Earle Strebe started showing movies at the Stevens School auditorium in 1927. The Riverside Press Enterprise reported Earle, as a bellboy at the Desert Inn, got his experience running the movie projectors two nights a week in the lounge for a dollar a week. As Palm Springs Life notes, the Oasis Hotel soon asked him to run their projectors, furthering his reputation. After the Steven School Theatre became successful the 24-year-old Strebe was forced to give up his job at the Desert Inn. Film Daily Year Book 1931 lists a ‘Community’ theatre with 200 seats.
Mr.

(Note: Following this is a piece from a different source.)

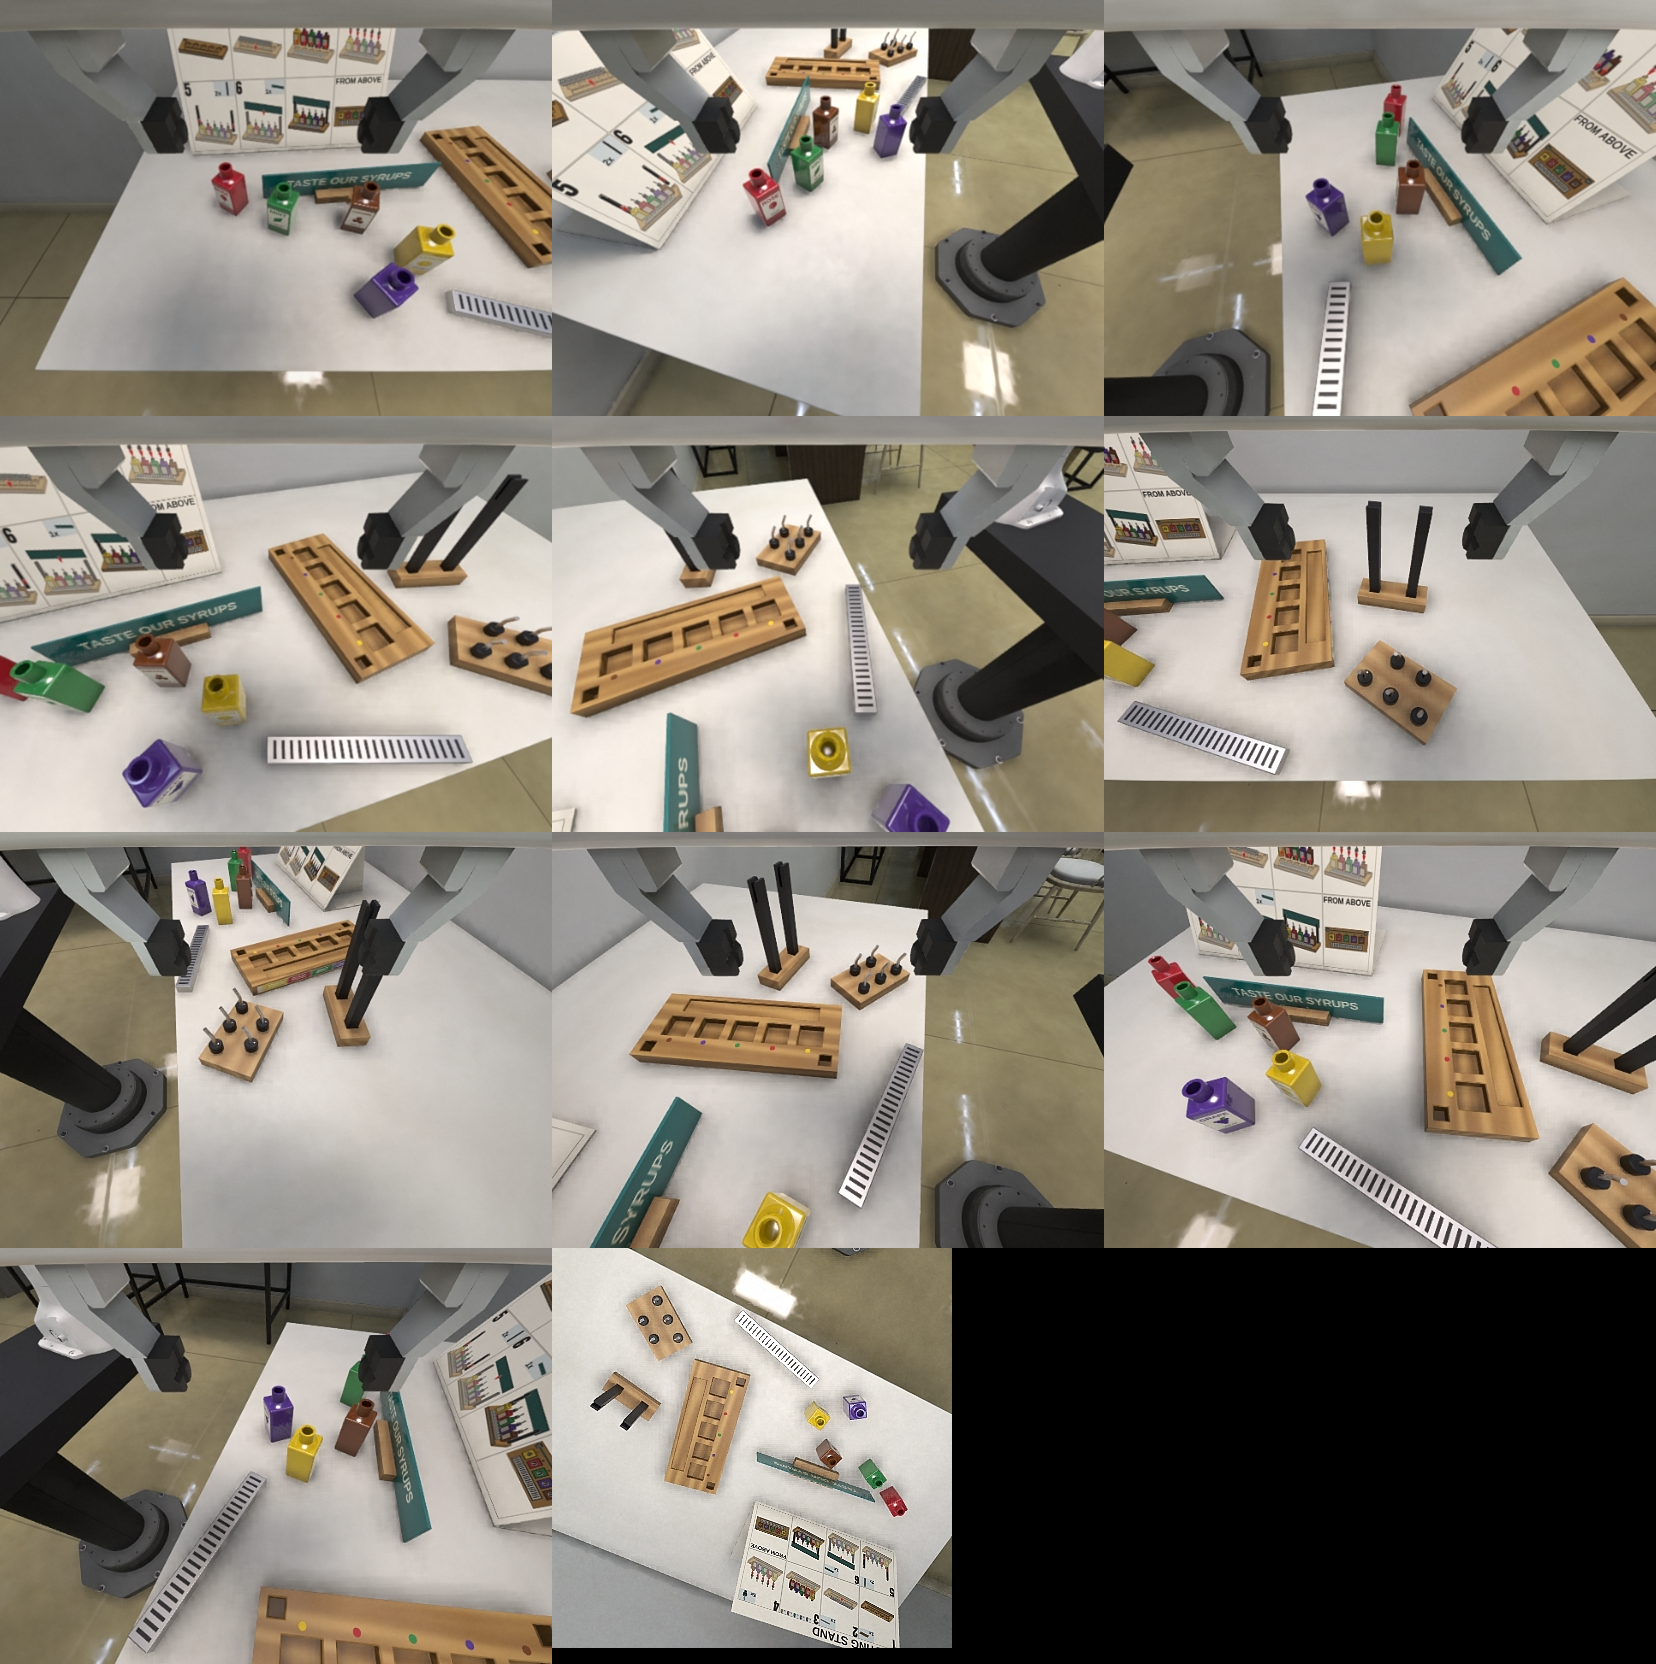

Strebe’s next theatre’s were the Palm Springs (Village) Theatre in November 1932, the El Paseo Theatre in 1935 and the Plaza Theatre in 1936. The Desert Sun archives provides a trove of information on Strebe’s years of a councilman and civic leader. His partner and mother-in-law was Zaddie Bunker, known as ‘the flying great-grandmother’, who was featured on the ‘This Is Your Life’ television program in 1959.
Mr. Strebe, with the help of family members, at one time or another, operated California theatre’s in Big Bear, Crestline, Idyllwild, Lake Arrowhead, Newport Beach, San Bernardino, and Las Vegas, Nevada.
Earle passed on in September 1994 and his name is on the Palm Springs Star Walk in front of the Plaza Theatre.